The European establishment is more worried about the anti-austerity bloc. Germany and northern European countries -- along with the Continent's business elites -- are alarmed that the anti-austerity parties will unite into a bloc able to disrupt first the politics in various nations and then elections in the European Union.
These anti-austerity forces could appeal to centrist voters as Syriza's victory in Greece and polls in other countries have shown. The internal politics in Spain, Italy and France -- much larger countries than Greece -- could lead to an alliance that, given their economic weight and population, could push back on austerity in the 19-member Eurozone.
How Radical?
Parties like Syriza and Podemos have surged in popularity by siphoning off votes from traditional center-left, social-democratic parties, which have generally accepted the austerity demands. To a lesser extent, some center-right fence-straddlers have also switched to these new populist movements.

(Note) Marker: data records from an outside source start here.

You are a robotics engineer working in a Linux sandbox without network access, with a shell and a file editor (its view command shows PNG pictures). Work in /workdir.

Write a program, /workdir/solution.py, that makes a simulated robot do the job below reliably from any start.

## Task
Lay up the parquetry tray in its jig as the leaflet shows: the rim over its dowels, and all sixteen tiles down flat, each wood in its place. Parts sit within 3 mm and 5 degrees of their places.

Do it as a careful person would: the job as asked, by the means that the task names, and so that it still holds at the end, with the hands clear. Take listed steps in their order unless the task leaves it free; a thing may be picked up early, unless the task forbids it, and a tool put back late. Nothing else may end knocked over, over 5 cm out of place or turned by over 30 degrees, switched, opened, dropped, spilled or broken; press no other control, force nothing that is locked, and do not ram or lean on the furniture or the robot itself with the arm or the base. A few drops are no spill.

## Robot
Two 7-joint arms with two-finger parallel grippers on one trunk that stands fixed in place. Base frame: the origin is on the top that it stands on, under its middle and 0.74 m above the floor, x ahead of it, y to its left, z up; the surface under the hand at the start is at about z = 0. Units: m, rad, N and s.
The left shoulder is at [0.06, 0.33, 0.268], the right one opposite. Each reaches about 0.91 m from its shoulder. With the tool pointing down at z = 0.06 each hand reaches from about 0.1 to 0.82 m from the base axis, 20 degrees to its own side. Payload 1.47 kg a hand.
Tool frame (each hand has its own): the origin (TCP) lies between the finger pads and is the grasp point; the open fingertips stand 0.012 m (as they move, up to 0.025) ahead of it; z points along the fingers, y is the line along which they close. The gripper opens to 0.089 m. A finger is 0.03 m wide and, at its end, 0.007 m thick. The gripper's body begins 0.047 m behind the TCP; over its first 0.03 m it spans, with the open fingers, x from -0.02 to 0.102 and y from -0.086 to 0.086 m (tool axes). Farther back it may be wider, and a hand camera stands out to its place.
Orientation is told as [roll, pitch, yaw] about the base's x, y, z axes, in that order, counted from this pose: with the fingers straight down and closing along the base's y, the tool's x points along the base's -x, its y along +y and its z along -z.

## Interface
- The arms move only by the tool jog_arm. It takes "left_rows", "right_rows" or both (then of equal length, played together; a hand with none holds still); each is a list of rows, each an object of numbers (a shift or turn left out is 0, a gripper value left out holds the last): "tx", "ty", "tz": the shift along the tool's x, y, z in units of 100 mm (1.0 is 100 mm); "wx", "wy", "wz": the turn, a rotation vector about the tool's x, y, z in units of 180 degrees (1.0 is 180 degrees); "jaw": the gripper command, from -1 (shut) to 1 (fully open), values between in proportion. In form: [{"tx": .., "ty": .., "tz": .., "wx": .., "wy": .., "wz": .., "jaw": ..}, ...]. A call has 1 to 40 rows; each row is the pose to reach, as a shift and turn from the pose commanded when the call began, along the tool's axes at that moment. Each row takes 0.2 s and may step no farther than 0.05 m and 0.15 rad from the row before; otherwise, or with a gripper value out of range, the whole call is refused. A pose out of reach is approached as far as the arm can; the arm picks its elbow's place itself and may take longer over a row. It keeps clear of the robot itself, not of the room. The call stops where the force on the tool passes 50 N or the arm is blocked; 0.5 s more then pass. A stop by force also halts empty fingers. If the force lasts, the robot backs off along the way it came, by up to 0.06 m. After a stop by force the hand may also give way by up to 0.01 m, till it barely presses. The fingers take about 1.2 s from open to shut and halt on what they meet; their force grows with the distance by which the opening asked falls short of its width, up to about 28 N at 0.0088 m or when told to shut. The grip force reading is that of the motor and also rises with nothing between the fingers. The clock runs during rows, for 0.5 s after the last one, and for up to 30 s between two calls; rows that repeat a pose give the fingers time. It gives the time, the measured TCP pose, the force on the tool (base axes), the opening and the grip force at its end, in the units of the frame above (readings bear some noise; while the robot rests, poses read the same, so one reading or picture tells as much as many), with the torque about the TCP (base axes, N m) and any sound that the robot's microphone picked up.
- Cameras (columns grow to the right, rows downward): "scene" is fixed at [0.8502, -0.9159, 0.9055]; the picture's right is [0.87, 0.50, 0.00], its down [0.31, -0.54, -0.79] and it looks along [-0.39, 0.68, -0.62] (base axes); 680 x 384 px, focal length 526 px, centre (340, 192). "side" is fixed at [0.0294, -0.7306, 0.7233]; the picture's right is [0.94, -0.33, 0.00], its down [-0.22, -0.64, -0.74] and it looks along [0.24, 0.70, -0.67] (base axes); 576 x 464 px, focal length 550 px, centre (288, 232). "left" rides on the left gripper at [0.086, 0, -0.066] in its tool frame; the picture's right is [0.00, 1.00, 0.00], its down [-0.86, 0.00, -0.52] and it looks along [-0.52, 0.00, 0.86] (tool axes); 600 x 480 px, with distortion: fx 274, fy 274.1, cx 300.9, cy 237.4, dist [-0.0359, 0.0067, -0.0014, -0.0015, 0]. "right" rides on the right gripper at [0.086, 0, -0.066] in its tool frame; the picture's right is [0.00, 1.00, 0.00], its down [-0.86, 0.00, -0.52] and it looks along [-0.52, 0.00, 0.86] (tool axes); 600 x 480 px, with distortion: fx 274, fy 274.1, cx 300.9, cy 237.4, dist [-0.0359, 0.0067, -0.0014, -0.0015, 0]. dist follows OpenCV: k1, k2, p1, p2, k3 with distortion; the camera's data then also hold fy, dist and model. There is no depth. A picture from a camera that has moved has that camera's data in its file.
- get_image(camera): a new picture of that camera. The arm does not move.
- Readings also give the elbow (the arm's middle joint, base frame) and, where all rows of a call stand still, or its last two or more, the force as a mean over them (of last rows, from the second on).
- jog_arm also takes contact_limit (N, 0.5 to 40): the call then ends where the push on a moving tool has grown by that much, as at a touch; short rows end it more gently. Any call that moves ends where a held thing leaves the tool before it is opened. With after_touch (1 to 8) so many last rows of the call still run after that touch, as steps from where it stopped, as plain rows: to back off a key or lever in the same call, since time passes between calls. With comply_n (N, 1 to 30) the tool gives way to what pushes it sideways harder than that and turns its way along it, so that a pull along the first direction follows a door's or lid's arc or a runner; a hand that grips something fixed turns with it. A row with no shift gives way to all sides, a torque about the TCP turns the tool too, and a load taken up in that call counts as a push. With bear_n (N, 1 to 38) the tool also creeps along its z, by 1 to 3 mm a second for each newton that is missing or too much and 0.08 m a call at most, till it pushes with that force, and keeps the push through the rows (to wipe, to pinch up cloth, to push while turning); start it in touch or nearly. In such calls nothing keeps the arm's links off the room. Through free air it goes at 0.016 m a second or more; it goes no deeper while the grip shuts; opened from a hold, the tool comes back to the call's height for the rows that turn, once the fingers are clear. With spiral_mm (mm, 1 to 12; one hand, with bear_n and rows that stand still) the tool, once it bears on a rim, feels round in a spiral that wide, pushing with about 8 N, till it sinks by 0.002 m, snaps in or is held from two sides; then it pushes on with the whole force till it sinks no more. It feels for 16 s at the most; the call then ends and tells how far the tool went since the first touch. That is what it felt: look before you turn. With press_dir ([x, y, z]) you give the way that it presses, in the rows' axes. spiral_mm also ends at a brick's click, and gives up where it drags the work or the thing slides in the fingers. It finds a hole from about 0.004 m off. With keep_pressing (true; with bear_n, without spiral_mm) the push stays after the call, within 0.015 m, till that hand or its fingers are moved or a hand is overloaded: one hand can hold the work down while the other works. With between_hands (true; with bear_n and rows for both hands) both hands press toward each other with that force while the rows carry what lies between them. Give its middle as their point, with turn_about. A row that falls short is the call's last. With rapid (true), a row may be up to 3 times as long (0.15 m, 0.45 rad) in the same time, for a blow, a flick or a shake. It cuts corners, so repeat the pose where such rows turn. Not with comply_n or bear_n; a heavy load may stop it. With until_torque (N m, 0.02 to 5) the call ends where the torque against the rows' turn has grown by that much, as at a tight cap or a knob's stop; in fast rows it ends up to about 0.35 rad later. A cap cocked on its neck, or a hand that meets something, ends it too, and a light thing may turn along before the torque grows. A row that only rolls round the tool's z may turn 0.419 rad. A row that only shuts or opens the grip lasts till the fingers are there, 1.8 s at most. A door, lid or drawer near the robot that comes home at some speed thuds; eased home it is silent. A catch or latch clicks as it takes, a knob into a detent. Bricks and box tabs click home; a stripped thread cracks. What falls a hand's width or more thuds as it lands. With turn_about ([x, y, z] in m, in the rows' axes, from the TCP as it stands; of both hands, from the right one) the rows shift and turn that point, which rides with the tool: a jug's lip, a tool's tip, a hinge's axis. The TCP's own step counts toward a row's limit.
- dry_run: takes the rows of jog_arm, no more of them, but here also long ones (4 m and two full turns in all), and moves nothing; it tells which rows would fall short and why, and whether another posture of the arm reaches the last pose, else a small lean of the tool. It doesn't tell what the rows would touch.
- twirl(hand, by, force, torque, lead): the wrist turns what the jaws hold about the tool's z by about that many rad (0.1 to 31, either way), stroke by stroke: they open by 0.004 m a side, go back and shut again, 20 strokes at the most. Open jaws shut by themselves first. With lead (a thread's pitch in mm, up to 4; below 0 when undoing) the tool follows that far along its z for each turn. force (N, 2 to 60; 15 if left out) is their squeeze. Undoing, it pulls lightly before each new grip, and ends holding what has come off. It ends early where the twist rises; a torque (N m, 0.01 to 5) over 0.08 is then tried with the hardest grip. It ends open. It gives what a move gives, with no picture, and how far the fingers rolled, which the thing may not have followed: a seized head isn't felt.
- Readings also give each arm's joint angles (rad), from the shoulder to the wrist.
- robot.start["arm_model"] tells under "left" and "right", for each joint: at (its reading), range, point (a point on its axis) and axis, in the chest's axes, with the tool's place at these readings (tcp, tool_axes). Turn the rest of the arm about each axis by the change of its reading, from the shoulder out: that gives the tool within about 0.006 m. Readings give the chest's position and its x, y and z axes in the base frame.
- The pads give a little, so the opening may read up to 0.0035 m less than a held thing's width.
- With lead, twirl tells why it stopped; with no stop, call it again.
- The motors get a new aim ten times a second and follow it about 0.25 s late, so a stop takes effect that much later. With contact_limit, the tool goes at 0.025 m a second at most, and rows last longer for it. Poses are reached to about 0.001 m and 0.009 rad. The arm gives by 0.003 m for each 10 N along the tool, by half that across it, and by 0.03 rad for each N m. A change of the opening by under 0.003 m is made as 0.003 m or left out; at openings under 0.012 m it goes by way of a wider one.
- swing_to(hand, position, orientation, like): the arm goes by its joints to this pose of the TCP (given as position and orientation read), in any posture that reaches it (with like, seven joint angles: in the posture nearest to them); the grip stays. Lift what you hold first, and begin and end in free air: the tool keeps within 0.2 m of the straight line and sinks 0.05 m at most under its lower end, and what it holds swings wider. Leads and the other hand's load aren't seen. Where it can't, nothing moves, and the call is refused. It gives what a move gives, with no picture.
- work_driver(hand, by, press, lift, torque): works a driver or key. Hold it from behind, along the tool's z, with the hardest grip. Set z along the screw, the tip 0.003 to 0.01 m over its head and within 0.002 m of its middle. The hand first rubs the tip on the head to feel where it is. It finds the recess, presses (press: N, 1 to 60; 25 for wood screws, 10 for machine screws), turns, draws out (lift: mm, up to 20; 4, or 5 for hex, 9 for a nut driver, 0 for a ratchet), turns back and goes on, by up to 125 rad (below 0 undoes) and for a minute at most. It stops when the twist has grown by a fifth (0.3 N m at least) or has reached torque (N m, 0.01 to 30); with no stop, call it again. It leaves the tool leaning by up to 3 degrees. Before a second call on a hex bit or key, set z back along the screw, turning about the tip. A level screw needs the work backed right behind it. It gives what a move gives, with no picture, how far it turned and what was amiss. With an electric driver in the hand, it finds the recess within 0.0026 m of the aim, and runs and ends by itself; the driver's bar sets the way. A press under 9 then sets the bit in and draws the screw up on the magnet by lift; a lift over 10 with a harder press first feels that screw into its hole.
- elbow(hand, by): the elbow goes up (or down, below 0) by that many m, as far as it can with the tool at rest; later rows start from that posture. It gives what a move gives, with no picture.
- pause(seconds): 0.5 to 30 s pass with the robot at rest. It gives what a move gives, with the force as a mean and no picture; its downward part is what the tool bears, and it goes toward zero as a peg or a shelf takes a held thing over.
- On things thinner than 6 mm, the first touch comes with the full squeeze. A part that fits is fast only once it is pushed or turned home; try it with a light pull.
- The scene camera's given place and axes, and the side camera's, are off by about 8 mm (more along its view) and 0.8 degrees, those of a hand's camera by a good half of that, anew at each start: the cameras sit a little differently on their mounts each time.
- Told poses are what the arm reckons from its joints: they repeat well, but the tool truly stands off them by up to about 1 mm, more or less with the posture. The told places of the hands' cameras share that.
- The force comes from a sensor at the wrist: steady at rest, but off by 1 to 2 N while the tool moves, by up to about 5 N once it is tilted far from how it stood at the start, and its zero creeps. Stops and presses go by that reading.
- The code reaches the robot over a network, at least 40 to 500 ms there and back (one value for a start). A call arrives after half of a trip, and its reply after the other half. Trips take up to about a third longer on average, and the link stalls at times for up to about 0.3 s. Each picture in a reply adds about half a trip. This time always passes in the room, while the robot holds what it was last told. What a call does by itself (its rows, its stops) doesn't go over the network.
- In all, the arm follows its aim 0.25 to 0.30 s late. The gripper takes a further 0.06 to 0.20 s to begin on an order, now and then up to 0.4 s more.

In Spain, Podemos is edging ahead in a three-way sprint with the ruling conservative Popular Party and the Socialist Party, with municipal, regional and national elections starting in March and ending in December. The Podemos base is young, including activists who ignited the global "Occupy" movement in May 2011 when protesters spontaneously took over Madrid's most important squares.
The party was started less than a year ago by a group of university professors who were involved as advisers in Latin America's Bolivarian movement, especially in Venezuela. Traditional parties, even those to its left, accuse Podemos of being Chavista, i.e., inspired by Venezuela's late President Hugo Chavez.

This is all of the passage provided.